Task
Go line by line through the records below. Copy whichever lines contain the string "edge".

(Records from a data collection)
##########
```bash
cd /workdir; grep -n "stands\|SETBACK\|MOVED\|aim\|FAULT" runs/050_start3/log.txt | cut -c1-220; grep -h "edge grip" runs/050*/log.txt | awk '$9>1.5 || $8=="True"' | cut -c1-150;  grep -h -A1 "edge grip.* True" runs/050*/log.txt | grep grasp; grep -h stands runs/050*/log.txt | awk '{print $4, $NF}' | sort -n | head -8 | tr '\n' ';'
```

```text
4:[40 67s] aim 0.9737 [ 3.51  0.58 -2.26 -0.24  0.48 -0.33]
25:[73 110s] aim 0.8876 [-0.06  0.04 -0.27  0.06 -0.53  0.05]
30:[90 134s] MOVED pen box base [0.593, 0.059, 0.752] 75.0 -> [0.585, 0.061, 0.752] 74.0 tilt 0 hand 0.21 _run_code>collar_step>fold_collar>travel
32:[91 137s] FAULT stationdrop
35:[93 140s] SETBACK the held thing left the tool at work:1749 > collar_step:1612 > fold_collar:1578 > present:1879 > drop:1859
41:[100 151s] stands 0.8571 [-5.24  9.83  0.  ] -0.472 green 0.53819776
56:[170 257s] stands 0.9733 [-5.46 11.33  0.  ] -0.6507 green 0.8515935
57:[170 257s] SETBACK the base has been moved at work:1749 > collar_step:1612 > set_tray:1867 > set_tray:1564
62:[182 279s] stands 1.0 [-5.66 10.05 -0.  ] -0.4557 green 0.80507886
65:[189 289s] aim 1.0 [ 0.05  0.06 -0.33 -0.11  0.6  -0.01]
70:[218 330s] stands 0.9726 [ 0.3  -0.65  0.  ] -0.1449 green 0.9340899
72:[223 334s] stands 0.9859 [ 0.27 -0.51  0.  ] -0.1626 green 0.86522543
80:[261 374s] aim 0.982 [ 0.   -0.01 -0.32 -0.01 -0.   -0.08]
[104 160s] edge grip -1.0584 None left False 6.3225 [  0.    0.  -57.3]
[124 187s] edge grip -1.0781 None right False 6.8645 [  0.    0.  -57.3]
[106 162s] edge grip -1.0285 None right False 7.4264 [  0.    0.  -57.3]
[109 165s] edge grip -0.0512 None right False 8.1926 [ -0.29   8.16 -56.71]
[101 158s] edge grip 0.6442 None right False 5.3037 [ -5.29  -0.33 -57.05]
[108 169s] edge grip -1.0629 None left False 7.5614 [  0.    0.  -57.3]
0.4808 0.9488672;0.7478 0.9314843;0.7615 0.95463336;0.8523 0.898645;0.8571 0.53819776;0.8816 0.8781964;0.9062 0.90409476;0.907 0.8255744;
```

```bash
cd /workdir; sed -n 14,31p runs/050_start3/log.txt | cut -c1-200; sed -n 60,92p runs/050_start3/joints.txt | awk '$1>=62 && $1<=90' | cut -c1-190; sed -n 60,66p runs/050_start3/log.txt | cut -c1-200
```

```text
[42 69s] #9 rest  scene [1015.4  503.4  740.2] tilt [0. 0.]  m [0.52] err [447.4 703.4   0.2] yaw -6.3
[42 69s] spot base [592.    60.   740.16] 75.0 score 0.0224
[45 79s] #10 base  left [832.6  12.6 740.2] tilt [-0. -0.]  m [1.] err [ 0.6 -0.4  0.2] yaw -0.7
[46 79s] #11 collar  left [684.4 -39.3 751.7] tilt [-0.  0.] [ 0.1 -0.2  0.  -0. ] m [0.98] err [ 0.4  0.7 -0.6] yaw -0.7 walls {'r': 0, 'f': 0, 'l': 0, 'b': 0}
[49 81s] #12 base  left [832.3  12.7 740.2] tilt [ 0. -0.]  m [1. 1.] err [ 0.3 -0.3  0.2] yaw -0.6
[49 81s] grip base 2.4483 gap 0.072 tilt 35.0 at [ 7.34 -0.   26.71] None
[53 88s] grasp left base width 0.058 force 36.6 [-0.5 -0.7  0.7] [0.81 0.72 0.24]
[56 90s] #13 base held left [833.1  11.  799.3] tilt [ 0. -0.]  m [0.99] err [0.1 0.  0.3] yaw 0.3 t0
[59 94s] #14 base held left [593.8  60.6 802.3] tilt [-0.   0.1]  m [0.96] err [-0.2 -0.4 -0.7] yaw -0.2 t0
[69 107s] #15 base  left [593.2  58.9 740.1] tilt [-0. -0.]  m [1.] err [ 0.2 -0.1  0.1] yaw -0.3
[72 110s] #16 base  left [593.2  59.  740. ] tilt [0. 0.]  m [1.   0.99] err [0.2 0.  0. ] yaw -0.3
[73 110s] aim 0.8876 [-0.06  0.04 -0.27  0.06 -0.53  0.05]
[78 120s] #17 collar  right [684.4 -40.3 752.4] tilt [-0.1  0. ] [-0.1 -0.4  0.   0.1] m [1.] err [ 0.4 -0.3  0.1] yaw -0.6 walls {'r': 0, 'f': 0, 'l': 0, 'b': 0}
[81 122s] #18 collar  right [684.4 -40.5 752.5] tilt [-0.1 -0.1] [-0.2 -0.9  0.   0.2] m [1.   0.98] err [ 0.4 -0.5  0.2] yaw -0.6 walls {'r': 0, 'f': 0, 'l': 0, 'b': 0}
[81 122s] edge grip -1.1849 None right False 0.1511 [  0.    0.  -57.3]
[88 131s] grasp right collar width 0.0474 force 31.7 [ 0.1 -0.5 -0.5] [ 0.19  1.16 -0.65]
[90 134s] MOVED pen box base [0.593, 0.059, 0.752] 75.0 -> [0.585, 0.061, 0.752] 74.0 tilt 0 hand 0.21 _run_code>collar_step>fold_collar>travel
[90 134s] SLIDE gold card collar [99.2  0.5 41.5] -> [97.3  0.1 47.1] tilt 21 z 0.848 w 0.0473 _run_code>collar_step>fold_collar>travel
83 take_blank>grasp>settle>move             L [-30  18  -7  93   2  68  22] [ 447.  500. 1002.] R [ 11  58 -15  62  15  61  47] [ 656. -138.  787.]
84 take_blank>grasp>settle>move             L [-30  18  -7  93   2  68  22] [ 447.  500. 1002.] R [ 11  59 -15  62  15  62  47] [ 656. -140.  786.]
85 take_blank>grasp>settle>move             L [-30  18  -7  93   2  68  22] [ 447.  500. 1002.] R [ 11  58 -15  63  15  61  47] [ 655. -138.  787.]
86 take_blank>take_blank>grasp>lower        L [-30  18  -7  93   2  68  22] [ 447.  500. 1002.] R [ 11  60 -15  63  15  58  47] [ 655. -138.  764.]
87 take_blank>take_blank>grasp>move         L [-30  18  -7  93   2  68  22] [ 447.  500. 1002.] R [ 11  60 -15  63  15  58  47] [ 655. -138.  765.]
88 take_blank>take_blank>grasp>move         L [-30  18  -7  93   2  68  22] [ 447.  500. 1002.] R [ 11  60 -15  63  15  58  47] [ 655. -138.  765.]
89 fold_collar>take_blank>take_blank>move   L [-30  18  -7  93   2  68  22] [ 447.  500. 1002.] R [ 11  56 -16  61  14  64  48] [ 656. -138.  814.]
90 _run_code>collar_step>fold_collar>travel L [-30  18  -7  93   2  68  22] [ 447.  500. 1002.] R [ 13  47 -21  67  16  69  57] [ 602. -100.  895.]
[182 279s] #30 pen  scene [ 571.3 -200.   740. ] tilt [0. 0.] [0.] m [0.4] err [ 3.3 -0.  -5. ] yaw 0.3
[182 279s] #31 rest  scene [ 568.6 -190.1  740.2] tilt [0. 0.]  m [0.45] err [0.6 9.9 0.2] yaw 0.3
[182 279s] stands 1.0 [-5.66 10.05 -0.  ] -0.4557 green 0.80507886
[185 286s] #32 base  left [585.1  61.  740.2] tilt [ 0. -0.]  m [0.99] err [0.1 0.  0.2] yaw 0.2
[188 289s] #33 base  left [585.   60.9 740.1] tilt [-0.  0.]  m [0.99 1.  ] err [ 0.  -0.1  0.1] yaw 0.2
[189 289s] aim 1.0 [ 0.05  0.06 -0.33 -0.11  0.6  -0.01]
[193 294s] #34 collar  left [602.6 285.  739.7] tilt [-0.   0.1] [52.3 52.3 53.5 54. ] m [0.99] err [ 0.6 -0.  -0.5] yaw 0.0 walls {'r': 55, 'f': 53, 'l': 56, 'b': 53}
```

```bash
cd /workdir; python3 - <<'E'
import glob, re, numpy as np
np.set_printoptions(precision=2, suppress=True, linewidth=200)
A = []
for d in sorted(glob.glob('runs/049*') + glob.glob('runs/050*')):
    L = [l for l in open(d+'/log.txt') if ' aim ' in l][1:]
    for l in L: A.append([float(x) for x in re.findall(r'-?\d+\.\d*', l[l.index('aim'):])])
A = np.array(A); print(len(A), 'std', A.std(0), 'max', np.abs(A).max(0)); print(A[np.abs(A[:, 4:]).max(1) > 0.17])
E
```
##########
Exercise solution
cd /workdir; grep -n "stands\|SETBACK\|MOVED\|aim\|FAULT" runs/050_start3/log.txt | cut -c1-220; grep -h "edge grip" runs/050*/log.txt | awk '$9>1.5 || $8=="True"' | cut -c1-150;  grep -h -A1 "edge grip.* True" runs/050*/log.txt | grep grasp; grep -h stands runs/050*/log.txt | awk '{print $4, $NF}' | sort -n | head -8 | tr '\n' ';'
[104 160s] edge grip -1.0584 None left False 6.3225 [  0.    0.  -57.3]
[124 187s] edge grip -1.0781 None right False 6.8645 [  0.    0.  -57.3]
[106 162s] edge grip -1.0285 None right False 7.4264 [  0.    0.  -57.3]
[109 165s] edge grip -0.0512 None right False 8.1926 [ -0.29   8.16 -56.71]
[101 158s] edge grip 0.6442 None right False 5.3037 [ -5.29  -0.33 -57.05]
[108 169s] edge grip -1.0629 None left False 7.5614 [  0.    0.  -57.3]
[81 122s] edge grip -1.1849 None right False 0.1511 [  0.    0.  -57.3]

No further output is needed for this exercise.